嘆きと言うか、自分の中でどう処理していいか分からない〜という事態が引き続いているということ。
この講座の中で、自分でもわからない感情が生まれてしまったという。
どうしていいかわからない。分からないからある閉ざされた表現に自分を追い込んだ。でも、これじゃ辛いと思った。
なのに、ぼっそっという形でしかいえなかった。
ある人が、自分の中に生じた負の感情をどう処理していいかわからなくて、講座を進行した私の所に話に来ました。
自分のとった行動を、自分の気持ちがその時どうだったのか、ずっと考えていたそうです。
ずっと、自分っていやだなぁと感じ、どうしようもなくて・・・
話をしても、うーん、まだどうなんだか、うーんという状態で・・・と、その人は帰っていきました。
いろいろ話したのですが、私にはその人の葛藤の正体は、はっきりは分かりませんでした。
でも、今回の講座についてその人と話をしながら私が気が付いたことは、私自身の負の感情に対する向き合い方と、必ずそこには葛藤があって、大変だったぁということ。
負の感情に向き合う〜ことは、生易しくなかった。
自分に負の感情があること自体が辛くて、何とか誤魔化そう、見てみない振りをしたり、他に責任転嫁してみたり・・・つまりは、悪あがきを結構していた。
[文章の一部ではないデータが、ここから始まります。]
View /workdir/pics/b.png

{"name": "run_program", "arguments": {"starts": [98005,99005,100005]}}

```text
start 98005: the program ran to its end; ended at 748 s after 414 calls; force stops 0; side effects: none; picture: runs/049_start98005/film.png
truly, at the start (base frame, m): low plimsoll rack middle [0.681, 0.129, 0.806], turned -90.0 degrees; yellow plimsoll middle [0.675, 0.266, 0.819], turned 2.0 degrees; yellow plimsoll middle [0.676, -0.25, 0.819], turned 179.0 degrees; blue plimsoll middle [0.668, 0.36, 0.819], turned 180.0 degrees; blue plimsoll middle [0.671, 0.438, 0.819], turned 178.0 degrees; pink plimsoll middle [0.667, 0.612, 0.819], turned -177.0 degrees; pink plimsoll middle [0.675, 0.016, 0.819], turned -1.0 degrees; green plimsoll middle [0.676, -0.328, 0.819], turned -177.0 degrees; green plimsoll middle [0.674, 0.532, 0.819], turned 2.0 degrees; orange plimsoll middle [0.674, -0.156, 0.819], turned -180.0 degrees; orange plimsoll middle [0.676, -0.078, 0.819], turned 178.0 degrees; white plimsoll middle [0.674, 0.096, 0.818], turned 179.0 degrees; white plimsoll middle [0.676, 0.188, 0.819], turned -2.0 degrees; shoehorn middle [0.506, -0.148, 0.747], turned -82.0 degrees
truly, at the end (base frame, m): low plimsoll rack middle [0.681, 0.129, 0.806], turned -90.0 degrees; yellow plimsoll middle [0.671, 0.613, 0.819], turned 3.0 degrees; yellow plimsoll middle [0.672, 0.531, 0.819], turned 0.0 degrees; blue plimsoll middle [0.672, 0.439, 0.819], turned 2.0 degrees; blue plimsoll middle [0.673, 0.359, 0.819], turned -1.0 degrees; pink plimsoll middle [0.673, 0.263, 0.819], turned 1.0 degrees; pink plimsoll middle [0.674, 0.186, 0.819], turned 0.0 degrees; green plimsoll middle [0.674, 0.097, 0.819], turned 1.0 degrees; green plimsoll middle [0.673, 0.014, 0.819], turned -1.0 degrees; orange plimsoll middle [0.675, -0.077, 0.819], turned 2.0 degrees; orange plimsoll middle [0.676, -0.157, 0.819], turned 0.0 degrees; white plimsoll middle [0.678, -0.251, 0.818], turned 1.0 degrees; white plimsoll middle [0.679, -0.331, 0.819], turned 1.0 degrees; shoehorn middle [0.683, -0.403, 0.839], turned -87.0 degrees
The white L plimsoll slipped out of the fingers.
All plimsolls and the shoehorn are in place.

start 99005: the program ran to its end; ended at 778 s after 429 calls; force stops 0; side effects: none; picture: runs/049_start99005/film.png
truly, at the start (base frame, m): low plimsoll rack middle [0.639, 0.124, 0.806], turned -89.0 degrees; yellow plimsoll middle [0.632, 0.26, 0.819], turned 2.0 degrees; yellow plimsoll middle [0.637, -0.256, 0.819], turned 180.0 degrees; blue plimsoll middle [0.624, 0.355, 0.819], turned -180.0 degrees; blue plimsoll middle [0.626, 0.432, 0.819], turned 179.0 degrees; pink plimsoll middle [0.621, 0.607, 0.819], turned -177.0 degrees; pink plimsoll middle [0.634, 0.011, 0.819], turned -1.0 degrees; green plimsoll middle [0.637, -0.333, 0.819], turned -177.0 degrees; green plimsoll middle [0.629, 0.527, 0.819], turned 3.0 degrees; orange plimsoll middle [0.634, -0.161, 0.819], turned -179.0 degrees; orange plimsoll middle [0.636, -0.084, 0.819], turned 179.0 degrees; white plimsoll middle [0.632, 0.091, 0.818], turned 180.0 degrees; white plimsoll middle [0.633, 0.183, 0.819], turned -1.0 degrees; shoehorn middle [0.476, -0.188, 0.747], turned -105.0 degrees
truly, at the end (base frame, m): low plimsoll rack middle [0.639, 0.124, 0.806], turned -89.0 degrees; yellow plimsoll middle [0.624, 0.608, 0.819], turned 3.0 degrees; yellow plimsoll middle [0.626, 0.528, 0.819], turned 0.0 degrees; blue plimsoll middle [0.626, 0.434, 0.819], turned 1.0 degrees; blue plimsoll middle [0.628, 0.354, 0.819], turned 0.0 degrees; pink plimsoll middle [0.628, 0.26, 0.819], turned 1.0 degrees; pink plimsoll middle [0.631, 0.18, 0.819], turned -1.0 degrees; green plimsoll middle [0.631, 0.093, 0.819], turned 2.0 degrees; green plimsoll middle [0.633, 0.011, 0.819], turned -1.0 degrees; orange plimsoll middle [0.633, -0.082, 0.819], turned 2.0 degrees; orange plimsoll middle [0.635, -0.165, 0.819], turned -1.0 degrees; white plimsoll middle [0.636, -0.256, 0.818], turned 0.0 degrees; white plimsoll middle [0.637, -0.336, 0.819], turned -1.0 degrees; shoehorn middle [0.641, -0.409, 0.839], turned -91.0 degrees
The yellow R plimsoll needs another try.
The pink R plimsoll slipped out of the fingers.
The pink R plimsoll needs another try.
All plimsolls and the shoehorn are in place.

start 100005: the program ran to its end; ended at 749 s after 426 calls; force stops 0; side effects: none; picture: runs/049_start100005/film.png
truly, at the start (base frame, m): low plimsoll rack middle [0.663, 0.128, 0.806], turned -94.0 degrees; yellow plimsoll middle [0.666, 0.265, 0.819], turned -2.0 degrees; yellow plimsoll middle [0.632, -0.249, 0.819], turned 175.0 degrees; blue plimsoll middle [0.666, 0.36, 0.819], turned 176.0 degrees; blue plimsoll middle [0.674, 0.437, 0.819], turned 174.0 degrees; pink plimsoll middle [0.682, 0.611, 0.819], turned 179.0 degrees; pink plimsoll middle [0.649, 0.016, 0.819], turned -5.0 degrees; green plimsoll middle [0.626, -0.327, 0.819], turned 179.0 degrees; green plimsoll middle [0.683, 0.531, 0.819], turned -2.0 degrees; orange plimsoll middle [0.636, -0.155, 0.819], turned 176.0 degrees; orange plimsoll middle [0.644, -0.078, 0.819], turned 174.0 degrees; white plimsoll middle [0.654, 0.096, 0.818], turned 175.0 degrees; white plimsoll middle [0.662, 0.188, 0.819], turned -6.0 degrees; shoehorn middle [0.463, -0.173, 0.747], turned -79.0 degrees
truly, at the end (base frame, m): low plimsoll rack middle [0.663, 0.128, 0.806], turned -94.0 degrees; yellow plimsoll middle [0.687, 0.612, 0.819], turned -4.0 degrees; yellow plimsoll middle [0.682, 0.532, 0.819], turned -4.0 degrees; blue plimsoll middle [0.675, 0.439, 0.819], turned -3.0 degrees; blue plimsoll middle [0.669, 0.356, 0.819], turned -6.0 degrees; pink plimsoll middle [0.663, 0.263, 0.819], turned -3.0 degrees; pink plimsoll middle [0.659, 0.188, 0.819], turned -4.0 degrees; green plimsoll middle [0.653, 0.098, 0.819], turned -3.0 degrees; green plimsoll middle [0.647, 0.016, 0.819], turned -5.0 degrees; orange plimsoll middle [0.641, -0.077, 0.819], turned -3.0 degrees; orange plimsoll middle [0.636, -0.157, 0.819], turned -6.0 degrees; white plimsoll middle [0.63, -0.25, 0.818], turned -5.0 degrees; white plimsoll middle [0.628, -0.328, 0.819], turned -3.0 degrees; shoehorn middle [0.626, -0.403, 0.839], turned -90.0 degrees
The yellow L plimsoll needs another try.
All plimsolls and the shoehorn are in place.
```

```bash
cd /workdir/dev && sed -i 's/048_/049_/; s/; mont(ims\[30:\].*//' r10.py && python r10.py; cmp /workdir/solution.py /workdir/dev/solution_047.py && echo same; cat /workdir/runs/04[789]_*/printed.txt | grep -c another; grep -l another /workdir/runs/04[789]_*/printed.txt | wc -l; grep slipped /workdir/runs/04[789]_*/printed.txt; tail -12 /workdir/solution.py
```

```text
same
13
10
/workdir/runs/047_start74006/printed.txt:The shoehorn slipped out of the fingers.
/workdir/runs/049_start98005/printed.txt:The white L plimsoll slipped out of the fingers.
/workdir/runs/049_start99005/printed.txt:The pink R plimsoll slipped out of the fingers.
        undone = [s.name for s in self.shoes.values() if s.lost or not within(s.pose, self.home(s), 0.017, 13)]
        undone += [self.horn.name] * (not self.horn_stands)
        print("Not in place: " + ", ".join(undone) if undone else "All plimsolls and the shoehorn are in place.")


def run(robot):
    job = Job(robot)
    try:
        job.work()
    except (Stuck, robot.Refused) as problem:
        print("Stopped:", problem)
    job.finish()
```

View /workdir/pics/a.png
それで、どうしようもないところまで来てしまったときに、「こうなったら腹を括るしかない!」と。
とはいっても、それ以後も何回も何回も、負の感情に簡単にはに向き合えず、腹を括るまでにいたるのも、もう大変!。
ただ、そのうち私なりの腹の括り方のようなものが分かってきたような・・・
押してもだめなら引いてみな!
遠くへ近くへ〜の距離感をとってみる
微妙なさじ加減?
・・・なんか、いろいろな向き合い方、感情のコントロールをやってきたかも。
・・・なんか、いろいろな人との関わり方をとってきたかも。
その人がまだまだ葛藤しているように、それは簡単じゃない。やっぱり答えは自分で出すしかない。
でも、人と関わるから感情は生じてくるし、人と関わりながら自分の感情に道筋をつけられるのではないかと思います。
進行役の私にとっても、感情の交流〜負の感情からのアプローチの大変さとその大事さを講座の中に見ました。